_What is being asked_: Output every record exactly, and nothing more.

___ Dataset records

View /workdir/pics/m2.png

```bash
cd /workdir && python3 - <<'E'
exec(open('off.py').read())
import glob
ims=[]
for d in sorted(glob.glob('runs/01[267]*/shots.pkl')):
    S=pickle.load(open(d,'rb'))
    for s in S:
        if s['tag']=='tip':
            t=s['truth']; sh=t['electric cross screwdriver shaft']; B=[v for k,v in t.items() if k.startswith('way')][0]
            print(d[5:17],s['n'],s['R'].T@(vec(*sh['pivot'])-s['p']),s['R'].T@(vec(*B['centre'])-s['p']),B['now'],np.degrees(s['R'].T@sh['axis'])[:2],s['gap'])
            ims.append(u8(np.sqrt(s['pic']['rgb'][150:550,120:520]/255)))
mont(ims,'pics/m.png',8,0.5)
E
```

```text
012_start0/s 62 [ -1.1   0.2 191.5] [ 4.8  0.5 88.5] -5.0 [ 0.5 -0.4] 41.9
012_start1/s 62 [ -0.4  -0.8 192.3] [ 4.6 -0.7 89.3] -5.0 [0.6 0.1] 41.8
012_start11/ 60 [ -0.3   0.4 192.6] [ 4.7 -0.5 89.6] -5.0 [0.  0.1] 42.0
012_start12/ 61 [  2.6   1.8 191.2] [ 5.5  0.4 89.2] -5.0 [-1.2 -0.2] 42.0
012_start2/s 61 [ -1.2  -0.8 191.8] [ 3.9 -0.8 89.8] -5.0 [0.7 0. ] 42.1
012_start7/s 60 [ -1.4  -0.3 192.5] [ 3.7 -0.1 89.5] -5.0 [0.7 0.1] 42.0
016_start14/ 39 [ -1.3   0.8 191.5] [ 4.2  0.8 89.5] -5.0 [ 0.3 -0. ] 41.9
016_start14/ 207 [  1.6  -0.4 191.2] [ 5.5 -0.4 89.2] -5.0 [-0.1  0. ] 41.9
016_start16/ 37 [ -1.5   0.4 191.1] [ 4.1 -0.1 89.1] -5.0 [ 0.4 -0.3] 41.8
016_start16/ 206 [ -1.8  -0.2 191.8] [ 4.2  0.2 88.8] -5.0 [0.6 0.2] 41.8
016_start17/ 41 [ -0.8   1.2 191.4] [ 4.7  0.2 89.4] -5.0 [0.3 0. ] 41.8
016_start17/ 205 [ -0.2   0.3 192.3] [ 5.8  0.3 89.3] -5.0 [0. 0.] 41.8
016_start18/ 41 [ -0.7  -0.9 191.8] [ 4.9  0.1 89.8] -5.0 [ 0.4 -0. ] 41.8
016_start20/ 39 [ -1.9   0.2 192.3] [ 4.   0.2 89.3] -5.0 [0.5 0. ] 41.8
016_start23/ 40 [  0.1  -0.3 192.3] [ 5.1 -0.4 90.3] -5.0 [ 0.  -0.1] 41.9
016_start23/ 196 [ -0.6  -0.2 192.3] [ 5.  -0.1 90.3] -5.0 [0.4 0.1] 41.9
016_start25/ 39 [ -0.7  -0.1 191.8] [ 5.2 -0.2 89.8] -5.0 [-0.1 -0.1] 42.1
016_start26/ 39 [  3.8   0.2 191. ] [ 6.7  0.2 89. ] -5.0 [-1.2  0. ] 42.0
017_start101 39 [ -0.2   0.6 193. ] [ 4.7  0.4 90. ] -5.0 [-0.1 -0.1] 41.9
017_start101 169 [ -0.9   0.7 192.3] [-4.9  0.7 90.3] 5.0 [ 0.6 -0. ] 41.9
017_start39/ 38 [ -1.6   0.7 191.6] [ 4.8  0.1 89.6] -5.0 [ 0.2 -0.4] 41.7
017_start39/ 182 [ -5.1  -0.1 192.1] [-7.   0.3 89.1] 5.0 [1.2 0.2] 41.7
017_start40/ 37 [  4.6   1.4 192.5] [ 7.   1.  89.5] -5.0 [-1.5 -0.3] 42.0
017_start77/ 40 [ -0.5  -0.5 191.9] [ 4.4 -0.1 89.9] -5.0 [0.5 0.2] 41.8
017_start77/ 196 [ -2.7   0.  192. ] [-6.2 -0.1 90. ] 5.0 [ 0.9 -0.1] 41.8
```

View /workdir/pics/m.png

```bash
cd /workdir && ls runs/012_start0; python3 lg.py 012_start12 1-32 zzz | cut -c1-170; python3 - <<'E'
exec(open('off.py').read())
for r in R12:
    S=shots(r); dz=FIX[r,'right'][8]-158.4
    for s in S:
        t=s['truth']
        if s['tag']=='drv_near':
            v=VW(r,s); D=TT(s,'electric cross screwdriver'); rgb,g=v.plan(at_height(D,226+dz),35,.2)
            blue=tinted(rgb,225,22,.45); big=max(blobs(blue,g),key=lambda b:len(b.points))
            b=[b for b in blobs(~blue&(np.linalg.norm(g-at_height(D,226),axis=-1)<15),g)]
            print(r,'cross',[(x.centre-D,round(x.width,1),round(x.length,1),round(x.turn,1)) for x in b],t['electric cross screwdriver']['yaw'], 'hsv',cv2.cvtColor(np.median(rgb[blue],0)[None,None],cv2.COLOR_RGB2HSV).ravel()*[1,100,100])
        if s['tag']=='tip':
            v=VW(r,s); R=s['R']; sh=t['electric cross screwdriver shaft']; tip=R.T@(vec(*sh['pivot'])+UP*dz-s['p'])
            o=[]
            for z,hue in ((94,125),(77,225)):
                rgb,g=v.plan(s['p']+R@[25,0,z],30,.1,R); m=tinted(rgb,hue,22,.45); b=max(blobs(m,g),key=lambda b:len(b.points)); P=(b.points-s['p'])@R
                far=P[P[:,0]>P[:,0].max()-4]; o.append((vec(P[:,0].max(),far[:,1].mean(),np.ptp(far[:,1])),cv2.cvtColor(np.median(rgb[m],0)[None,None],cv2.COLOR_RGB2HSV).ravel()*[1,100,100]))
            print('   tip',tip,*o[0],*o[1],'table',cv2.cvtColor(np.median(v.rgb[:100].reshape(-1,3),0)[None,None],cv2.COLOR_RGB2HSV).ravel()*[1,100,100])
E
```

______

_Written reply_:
View /workdir/pics/m2.png

```bash
cd /workdir && python3 - <<'E'
exec(open('off.py').read())
import glob
ims=[]
for d in sorted(glob.glob('runs/01[267]*/shots.pkl')):
    S=pickle.load(open(d,'rb'))
    for s in S:
        if s['tag']=='tip':
            t=s['truth']; sh=t['electric cross screwdriver shaft']; B=[v for k,v in t.items() if k.startswith('way')][0]
            print(d[5:17],s['n'],s['R'].T@(vec(*sh['pivot'])-s['p']),s['R'].T@(vec(*B['centre'])-s['p']),B['now'],np.degrees(s['R'].T@sh['axis'])[:2],s['gap'])
            ims.append(u8(np.sqrt(s['pic']['rgb'][150:550,120:520]/255)))
mont(ims,'pics/m.png',8,0.5)
E
```

```text
012_start0/s 62 [ -1.1   0.2 191.5] [ 4.8  0.5 88.5] -5.0 [ 0.5 -0.4] 41.9
012_start1/s 62 [ -0.4  -0.8 192.3] [ 4.6 -0.7 89.3] -5.0 [0.6 0.1] 41.8
012_start11/ 60 [ -0.3   0.4 192.6] [ 4.7 -0.5 89.6] -5.0 [0.  0.1] 42.0
012_start12/ 61 [  2.6   1.8 191.2] [ 5.5  0.4 89.2] -5.0 [-1.2 -0.2] 42.0
012_start2/s 61 [ -1.2  -0.8 191.8] [ 3.9 -0.8 89.8] -5.0 [0.7 0. ] 42.1
012_start7/s 60 [ -1.4  -0.3 192.5] [ 3.7 -0.1 89.5] -5.0 [0.7 0.1] 42.0
016_start14/ 39 [ -1.3   0.8 191.5] [ 4.2  0.8 89.5] -5.0 [ 0.3 -0. ] 41.9
016_start14/ 207 [  1.6  -0.4 191.2] [ 5.5 -0.4 89.2] -5.0 [-0.1  0. ] 41.9
016_start16/ 37 [ -1.5   0.4 191.1] [ 4.1 -0.1 89.1] -5.0 [ 0.4 -0.3] 41.8
016_start16/ 206 [ -1.8  -0.2 191.8] [ 4.2  0.2 88.8] -5.0 [0.6 0.2] 41.8
016_start17/ 41 [ -0.8   1.2 191.4] [ 4.7  0.2 89.4] -5.0 [0.3 0. ] 41.8
016_start17/ 205 [ -0.2   0.3 192.3] [ 5.8  0.3 89.3] -5.0 [0. 0.] 41.8
016_start18/ 41 [ -0.7  -0.9 191.8] [ 4.9  0.1 89.8] -5.0 [ 0.4 -0. ] 41.8
016_start20/ 39 [ -1.9   0.2 192.3] [ 4.   0.2 89.3] -5.0 [0.5 0. ] 41.8
016_start23/ 40 [  0.1  -0.3 192.3] [ 5.1 -0.4 90.3] -5.0 [ 0.  -0.1] 41.9
016_start23/ 196 [ -0.6  -0.2 192.3] [ 5.  -0.1 90.3] -5.0 [0.4 0.1] 41.9
016_start25/ 39 [ -0.7  -0.1 191.8] [ 5.2 -0.2 89.8] -5.0 [-0.1 -0.1] 42.1
016_start26/ 39 [  3.8   0.2 191. ] [ 6.7  0.2 89. ] -5.0 [-1.2  0. ] 42.0
017_start101 39 [ -0.2   0.6 193. ] [ 4.7  0.4 90. ] -5.0 [-0.1 -0.1] 41.9
017_start101 169 [ -0.9   0.7 192.3] [-4.9  0.7 90.3] 5.0 [ 0.6 -0. ] 41.9
017_start39/ 38 [ -1.6   0.7 191.6] [ 4.8  0.1 89.6] -5.0 [ 0.2 -0.4] 41.7
017_start39/ 182 [ -5.1  -0.1 192.1] [-7.   0.3 89.1] 5.0 [1.2 0.2] 41.7
017_start40/ 37 [  4.6   1.4 192.5] [ 7.   1.  89.5] -5.0 [-1.5 -0.3] 42.0
017_start77/ 40 [ -0.5  -0.5 191.9] [ 4.4 -0.1 89.9] -5.0 [0.5 0.2] 41.8
017_start77/ 196 [ -2.7   0.  192. ] [-6.2 -0.1 90. ] 5.0 [ 0.9 -0.1] 41.8
```

View /workdir/pics/m.png

```bash
cd /workdir && ls runs/012_start0; python3 lg.py 012_start12 1-32 zzz | cut -c1-170; python3 - <<'E'
exec(open('off.py').read())
for r in R12:
    S=shots(r); dz=FIX[r,'right'][8]-158.4
    for s in S:
        t=s['truth']
        if s['tag']=='drv_near':
            v=VW(r,s); D=TT(s,'electric cross screwdriver'); rgb,g=v.plan(at_height(D,226+dz),35,.2)
            blue=tinted(rgb,225,22,.45); big=max(blobs(blue,g),key=lambda b:len(b.points))
            b=[b for b in blobs(~blue&(np.linalg.norm(g-at_height(D,226),axis=-1)<15),g)]
            print(r,'cross',[(x.centre-D,round(x.width,1),round(x.length,1),round(x.turn,1)) for x in b],t['electric cross screwdriver']['yaw'], 'hsv',cv2.cvtColor(np.median(rgb[blue],0)[None,None],cv2.COLOR_RGB2HSV).ravel()*[1,100,100])
        if s['tag']=='tip':
            v=VW(r,s); R=s['R']; sh=t['electric cross screwdriver shaft']; tip=R.T@(vec(*sh['pivot'])+UP*dz-s['p'])
            o=[]
            for z,hue in ((94,125),(77,225)):
                rgb,g=v.plan(s['p']+R@[25,0,z],30,.1,R); m=tinted(rgb,hue,22,.45); b=max(blobs(m,g),key=lambda b:len(b.points)); P=(b.points-s['p'])@R
                far=P[P[:,0]>P[:,0].max()-4]; o.append((vec(P[:,0].max(),far[:,1].mean(),np.ptp(far[:,1])),cv2.cvtColor(np.median(rgb[m],0)[None,None],cv2.COLOR_RGB2HSV).ravel()*[1,100,100]))
            print('   tip',tip,*o[0],*o[1],'table',cv2.cvtColor(np.median(v.rgb[:100].reshape(-1,3),0)[None,None],cv2.COLOR_RGB2HSV).ravel()*[1,100,100])
E
```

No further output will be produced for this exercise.